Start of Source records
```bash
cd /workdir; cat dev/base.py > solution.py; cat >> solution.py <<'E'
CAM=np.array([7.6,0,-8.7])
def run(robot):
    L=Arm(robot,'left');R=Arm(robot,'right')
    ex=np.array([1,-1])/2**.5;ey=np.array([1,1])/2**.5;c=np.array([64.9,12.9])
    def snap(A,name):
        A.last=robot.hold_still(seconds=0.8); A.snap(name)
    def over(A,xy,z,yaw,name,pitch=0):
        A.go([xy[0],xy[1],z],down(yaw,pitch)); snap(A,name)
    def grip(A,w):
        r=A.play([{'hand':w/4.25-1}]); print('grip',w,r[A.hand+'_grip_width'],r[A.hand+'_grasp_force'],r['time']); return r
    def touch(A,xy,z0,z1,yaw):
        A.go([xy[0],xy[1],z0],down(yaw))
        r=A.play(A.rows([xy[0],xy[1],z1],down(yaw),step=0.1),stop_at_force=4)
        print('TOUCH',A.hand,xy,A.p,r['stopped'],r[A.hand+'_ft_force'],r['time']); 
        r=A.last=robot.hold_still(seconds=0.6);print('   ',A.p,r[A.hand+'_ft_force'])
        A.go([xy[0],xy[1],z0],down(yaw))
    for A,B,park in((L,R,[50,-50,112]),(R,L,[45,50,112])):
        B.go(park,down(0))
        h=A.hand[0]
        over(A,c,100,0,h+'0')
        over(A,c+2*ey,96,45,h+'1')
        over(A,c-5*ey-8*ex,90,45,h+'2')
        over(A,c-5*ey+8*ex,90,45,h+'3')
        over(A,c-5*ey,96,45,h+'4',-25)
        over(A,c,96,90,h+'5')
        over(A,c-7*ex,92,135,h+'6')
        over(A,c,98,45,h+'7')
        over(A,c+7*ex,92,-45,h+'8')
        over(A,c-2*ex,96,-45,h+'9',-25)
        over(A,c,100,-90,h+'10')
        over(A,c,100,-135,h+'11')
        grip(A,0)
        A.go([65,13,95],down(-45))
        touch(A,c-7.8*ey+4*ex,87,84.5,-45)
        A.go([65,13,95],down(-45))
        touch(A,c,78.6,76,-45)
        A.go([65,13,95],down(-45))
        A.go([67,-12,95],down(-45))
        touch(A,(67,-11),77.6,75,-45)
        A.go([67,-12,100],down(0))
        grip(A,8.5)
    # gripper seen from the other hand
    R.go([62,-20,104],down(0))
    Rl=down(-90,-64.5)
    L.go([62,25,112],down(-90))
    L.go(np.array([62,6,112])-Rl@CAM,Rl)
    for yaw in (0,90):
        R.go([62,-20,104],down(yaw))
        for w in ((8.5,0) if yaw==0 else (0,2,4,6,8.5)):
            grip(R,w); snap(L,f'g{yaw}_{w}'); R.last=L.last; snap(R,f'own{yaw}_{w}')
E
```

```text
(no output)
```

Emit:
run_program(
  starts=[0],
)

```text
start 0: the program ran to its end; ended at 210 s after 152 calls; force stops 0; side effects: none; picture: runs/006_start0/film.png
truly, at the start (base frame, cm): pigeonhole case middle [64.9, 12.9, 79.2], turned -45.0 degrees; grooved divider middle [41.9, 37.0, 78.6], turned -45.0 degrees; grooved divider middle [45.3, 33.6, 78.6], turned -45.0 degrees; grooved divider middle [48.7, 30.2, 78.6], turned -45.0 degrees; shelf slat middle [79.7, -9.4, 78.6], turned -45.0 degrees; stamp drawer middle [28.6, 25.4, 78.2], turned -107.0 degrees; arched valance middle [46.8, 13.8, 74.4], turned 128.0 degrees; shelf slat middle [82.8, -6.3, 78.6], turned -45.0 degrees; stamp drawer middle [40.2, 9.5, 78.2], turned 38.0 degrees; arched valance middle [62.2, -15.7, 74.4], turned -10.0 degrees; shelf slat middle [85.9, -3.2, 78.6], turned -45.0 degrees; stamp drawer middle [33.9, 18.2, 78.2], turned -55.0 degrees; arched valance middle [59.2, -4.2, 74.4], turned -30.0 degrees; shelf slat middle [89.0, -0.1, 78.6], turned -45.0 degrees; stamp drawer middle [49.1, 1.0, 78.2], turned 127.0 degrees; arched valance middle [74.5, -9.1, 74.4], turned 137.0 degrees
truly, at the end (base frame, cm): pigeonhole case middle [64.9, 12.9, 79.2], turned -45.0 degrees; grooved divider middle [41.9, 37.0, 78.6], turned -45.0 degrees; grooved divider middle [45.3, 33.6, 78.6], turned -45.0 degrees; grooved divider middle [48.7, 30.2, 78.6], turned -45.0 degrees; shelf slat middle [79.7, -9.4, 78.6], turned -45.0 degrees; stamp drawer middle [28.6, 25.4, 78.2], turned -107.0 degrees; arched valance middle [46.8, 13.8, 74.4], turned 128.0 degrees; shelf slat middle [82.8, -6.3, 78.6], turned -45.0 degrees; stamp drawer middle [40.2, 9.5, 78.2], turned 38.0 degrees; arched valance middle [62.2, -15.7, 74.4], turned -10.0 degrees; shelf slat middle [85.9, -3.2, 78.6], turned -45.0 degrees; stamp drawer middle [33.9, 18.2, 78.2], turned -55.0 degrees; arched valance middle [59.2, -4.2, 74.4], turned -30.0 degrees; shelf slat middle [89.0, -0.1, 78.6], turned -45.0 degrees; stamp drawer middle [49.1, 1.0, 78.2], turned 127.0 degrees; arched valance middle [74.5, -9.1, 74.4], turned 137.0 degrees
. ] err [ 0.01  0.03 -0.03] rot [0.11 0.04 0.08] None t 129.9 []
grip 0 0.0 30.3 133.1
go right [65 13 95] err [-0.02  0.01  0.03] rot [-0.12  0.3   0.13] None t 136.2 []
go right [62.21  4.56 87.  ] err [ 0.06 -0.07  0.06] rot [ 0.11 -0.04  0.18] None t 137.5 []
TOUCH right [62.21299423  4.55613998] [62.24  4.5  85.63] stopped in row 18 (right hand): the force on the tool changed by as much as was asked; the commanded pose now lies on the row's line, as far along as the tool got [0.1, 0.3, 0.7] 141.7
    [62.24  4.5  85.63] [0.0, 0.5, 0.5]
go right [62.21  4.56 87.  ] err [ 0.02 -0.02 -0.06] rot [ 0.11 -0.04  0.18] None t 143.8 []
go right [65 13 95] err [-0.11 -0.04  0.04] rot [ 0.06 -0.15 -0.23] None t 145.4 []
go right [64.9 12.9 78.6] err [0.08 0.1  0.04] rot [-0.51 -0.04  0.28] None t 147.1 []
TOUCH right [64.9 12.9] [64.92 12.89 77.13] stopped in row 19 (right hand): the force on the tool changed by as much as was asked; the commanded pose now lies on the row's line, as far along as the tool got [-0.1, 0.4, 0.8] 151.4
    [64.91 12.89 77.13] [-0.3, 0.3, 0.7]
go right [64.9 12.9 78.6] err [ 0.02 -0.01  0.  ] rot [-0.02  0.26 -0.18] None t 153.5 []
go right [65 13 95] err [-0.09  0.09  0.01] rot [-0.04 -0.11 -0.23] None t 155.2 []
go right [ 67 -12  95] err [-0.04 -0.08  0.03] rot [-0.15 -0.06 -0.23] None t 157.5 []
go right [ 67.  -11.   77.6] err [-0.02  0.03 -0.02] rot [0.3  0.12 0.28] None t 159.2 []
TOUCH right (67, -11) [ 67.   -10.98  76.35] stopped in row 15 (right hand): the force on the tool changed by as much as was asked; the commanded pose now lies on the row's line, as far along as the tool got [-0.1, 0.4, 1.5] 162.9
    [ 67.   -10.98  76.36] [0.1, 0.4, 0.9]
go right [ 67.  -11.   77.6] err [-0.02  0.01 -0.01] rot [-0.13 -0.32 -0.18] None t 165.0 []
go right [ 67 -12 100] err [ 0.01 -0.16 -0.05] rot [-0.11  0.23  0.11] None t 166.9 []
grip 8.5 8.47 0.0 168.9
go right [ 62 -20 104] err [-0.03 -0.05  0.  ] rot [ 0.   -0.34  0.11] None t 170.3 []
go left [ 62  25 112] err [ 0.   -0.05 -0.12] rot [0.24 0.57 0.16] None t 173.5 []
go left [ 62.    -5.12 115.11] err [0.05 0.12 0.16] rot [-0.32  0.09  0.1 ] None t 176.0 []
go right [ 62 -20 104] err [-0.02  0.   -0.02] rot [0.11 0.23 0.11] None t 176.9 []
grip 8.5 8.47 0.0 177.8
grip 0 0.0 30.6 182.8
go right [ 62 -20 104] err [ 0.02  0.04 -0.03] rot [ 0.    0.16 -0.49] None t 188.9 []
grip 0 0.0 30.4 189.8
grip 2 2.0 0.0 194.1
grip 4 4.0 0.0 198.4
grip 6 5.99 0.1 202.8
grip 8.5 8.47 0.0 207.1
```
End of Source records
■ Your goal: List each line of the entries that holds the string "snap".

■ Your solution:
    def snap(A,name):
        A.last=robot.hold_still(seconds=0.8); A.snap(name)
        A.go([xy[0],xy[1],z],down(yaw,pitch)); snap(A,name)
            grip(R,w); snap(L,f'g{yaw}_{w}'); R.last=L.last; snap(R,f'own{yaw}_{w}')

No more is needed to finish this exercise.